Additional XLA Flags
Enabling CUDA Graphs only for Fusions and Custom Calls reduces CPU launch latency overheads on B200, ensure that you set the following XLA flags: --xla_gpu_enable_command_buffer=FUSION,CUSTOM_CALL
This configuration improves performance on Blackwell systems by leveraging efficient command buffer execution in all the models tested on B200.

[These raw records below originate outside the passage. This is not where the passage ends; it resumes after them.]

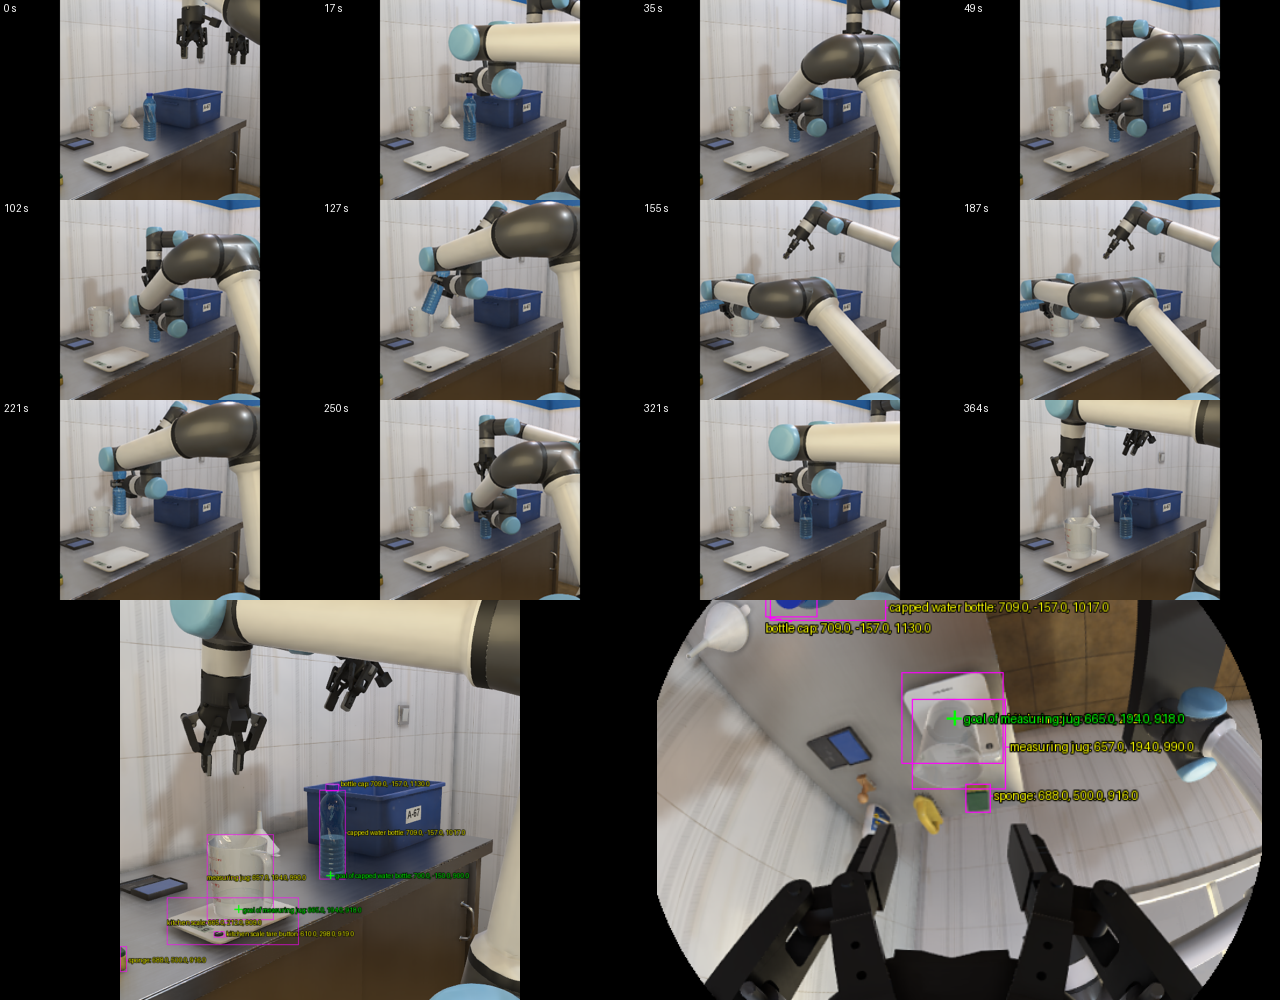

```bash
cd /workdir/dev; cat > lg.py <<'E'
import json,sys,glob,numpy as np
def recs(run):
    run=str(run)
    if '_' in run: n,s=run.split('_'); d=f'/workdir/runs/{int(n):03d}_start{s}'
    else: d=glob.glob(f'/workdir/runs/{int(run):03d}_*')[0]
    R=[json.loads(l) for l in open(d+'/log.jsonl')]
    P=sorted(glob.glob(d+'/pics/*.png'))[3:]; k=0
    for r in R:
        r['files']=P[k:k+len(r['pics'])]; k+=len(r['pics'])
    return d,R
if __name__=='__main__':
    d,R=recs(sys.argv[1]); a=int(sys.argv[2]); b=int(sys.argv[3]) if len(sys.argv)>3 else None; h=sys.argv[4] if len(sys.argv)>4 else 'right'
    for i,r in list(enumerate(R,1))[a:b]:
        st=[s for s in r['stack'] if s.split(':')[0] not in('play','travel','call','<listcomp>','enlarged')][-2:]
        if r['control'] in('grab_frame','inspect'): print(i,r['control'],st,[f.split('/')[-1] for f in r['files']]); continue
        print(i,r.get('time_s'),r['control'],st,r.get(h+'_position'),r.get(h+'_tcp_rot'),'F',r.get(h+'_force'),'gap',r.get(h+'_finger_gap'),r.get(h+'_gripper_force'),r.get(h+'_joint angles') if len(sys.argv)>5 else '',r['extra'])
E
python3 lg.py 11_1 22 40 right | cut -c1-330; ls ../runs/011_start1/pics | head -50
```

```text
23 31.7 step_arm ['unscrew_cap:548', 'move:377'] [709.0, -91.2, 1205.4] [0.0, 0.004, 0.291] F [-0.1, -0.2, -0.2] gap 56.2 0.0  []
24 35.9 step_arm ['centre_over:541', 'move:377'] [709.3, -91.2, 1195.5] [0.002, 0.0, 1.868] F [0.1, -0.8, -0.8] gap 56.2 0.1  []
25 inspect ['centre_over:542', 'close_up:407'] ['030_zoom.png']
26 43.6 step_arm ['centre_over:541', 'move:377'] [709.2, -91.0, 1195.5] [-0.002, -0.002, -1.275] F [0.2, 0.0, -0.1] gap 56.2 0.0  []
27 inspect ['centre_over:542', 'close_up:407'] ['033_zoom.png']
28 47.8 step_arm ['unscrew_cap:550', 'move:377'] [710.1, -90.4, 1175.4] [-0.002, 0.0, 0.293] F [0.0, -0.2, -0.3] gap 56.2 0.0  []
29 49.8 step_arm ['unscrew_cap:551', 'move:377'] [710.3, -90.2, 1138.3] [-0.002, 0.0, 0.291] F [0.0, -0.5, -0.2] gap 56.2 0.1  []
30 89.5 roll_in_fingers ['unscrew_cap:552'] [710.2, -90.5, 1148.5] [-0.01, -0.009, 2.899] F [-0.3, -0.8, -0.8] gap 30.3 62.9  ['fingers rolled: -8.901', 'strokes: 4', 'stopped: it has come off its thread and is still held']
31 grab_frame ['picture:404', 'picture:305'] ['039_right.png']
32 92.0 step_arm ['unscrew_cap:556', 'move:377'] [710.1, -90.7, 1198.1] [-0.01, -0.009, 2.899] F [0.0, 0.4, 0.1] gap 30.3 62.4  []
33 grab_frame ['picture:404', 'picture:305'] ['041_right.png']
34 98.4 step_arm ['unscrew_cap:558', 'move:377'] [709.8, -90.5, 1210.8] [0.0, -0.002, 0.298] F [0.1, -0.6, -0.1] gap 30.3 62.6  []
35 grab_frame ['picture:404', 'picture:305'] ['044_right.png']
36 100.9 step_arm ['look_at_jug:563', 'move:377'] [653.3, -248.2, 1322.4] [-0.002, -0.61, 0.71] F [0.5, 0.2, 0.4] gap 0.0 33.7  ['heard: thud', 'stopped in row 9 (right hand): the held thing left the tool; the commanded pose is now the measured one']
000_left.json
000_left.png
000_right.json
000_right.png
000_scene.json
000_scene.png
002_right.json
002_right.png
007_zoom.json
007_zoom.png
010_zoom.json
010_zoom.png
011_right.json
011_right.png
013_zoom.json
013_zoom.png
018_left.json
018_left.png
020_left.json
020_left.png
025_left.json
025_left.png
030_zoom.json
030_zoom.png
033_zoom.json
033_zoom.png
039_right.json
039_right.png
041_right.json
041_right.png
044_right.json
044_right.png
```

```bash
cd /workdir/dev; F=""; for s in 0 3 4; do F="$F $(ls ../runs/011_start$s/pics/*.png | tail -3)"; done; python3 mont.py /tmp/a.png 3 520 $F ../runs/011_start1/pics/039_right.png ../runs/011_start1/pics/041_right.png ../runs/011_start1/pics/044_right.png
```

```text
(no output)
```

Better Utilizing Additional Memory in Blackwell
Blackwell (B200) GPUs have a memory capacity of 180GB, significantly more than H100 GPUs. To take full advantage of this additional memory and enhance performance:
- Adjust model parallelism configurations: can use less model parallelism to fit the same model in memory.
- Increase batch sizes where possible: larger batch sizes can improve GeMM kernel efficiency.
- Optimize activation checkpointing policies: fewer activation tensors need to be recomputed in the backward pass on B200.
Careful tuning of these parameters is essential when transitioning from H100 to B200 systems to fully utilize the available resources.
Debugging Hangs in 1-process-multiple-device set-up
If using 1 process to manage multiple devices in a node, hangs can happen when a process-wide synchronizing CUDA API such as cudaFree is called at the same time a collective is running across multiple devices within the same process. The following remedy steps can be taken to workaround such cases:
- Set NCCL_LAUNCH_MODE=GROUP in the environment.
- Change the JAX program to bind 1 process to a single device instead of managing multiple devices.